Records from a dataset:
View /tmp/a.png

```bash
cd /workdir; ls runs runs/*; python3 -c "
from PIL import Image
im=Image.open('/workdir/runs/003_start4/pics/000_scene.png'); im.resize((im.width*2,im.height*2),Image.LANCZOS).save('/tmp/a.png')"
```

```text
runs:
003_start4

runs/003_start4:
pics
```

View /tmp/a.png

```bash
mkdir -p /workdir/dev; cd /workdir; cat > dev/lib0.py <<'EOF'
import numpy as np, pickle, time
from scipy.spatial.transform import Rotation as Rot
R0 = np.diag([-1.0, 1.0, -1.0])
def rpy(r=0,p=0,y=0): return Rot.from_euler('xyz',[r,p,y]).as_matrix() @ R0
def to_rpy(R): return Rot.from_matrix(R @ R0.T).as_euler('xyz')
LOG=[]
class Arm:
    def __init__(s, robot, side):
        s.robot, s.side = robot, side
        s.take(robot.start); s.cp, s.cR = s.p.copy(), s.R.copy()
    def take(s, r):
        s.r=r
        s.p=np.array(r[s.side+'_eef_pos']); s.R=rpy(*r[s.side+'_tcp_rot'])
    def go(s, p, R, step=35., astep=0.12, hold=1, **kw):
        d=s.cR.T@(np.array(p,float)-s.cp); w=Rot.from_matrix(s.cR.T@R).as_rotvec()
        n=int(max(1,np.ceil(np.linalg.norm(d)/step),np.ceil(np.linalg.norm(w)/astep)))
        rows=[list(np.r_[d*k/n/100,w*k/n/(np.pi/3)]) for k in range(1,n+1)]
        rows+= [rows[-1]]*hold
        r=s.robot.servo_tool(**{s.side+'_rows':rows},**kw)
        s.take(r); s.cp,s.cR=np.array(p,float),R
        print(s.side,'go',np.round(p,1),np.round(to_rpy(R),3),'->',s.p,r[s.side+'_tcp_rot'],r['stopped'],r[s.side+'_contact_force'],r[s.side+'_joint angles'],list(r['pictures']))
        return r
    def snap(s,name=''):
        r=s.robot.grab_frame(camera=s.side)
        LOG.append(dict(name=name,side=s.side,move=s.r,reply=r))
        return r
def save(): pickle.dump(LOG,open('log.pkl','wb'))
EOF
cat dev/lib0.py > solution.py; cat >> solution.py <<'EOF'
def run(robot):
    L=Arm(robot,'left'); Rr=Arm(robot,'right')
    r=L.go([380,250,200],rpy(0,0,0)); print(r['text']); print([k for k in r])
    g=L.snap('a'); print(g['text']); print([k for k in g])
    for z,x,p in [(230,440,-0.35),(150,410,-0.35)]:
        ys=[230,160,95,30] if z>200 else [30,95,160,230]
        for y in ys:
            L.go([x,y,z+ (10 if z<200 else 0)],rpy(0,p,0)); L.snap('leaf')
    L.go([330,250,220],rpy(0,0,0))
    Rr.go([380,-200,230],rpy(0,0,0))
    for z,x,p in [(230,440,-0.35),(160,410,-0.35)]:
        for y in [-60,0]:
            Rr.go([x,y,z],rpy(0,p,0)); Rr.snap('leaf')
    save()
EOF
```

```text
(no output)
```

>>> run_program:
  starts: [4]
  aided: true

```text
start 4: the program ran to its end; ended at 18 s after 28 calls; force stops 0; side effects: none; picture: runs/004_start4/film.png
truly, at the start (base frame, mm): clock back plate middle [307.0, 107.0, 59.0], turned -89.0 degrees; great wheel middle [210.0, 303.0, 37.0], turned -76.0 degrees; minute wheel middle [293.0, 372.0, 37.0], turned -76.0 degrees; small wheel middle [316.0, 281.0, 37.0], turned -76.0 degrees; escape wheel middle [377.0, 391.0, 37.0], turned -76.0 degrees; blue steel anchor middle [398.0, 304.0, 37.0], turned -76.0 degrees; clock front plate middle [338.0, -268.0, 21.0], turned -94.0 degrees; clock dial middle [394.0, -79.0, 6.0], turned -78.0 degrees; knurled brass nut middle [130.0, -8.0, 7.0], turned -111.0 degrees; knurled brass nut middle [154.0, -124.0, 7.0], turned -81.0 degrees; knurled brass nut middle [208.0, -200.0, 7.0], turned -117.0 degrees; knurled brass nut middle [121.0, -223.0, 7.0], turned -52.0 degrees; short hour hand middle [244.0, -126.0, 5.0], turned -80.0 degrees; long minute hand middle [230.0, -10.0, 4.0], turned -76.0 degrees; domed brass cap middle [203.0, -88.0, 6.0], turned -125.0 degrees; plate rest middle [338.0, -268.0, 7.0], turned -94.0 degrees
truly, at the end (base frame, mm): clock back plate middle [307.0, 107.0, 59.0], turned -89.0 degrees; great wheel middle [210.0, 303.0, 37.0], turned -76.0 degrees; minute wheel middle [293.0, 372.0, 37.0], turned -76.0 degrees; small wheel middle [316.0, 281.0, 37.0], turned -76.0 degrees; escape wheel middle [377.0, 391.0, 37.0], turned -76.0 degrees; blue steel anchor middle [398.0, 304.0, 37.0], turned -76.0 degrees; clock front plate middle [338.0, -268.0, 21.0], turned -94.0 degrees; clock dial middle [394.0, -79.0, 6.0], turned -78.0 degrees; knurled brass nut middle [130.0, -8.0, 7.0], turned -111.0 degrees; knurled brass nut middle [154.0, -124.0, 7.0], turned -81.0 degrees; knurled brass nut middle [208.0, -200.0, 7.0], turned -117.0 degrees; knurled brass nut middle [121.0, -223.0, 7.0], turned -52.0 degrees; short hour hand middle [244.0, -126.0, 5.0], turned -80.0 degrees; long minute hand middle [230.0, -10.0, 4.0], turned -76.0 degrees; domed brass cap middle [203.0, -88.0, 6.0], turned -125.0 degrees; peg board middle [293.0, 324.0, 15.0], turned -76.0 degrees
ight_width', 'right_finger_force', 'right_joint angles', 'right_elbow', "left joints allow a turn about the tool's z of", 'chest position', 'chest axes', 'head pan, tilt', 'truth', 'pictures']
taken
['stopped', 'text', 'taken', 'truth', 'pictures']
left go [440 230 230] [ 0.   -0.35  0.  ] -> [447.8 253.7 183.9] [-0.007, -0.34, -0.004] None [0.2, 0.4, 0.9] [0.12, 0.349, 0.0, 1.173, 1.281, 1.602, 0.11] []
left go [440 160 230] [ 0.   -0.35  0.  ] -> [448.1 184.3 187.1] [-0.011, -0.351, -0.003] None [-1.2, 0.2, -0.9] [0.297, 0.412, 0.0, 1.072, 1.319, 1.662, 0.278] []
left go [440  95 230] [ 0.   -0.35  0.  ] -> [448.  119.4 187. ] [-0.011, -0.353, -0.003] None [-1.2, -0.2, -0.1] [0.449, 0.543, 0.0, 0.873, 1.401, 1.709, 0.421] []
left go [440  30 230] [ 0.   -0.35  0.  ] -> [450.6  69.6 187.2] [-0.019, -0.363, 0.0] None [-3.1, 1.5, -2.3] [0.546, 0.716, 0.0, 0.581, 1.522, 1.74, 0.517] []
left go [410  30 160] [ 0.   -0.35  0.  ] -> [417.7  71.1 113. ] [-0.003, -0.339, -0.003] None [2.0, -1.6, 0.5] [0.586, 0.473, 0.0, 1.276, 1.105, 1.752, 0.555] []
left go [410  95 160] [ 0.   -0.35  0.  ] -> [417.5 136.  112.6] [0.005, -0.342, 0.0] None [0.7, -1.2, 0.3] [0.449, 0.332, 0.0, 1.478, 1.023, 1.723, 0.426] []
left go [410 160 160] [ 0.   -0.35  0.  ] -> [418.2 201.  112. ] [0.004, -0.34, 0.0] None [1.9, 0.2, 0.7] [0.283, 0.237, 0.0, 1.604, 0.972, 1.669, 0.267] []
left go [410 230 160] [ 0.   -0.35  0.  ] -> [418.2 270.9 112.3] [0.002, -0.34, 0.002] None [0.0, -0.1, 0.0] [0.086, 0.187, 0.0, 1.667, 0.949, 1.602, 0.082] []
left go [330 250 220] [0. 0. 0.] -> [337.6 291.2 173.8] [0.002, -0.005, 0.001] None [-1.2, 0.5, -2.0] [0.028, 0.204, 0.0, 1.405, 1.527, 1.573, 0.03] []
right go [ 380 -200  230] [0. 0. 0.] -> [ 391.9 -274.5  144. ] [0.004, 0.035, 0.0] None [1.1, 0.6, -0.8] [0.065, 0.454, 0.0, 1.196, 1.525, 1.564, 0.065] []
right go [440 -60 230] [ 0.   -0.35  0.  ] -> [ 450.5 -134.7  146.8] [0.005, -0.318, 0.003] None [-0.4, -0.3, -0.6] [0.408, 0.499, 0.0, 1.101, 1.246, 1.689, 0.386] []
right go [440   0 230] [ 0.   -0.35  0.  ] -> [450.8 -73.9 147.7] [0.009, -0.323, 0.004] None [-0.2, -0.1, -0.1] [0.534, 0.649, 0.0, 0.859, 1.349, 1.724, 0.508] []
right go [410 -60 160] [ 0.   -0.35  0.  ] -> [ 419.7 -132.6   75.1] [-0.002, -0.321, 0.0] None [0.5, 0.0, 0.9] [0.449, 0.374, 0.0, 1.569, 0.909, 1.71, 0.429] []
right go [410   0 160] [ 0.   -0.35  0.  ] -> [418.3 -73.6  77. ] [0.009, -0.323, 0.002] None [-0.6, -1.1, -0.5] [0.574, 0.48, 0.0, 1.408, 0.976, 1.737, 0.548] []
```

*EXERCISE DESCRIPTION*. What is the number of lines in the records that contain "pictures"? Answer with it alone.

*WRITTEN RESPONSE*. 3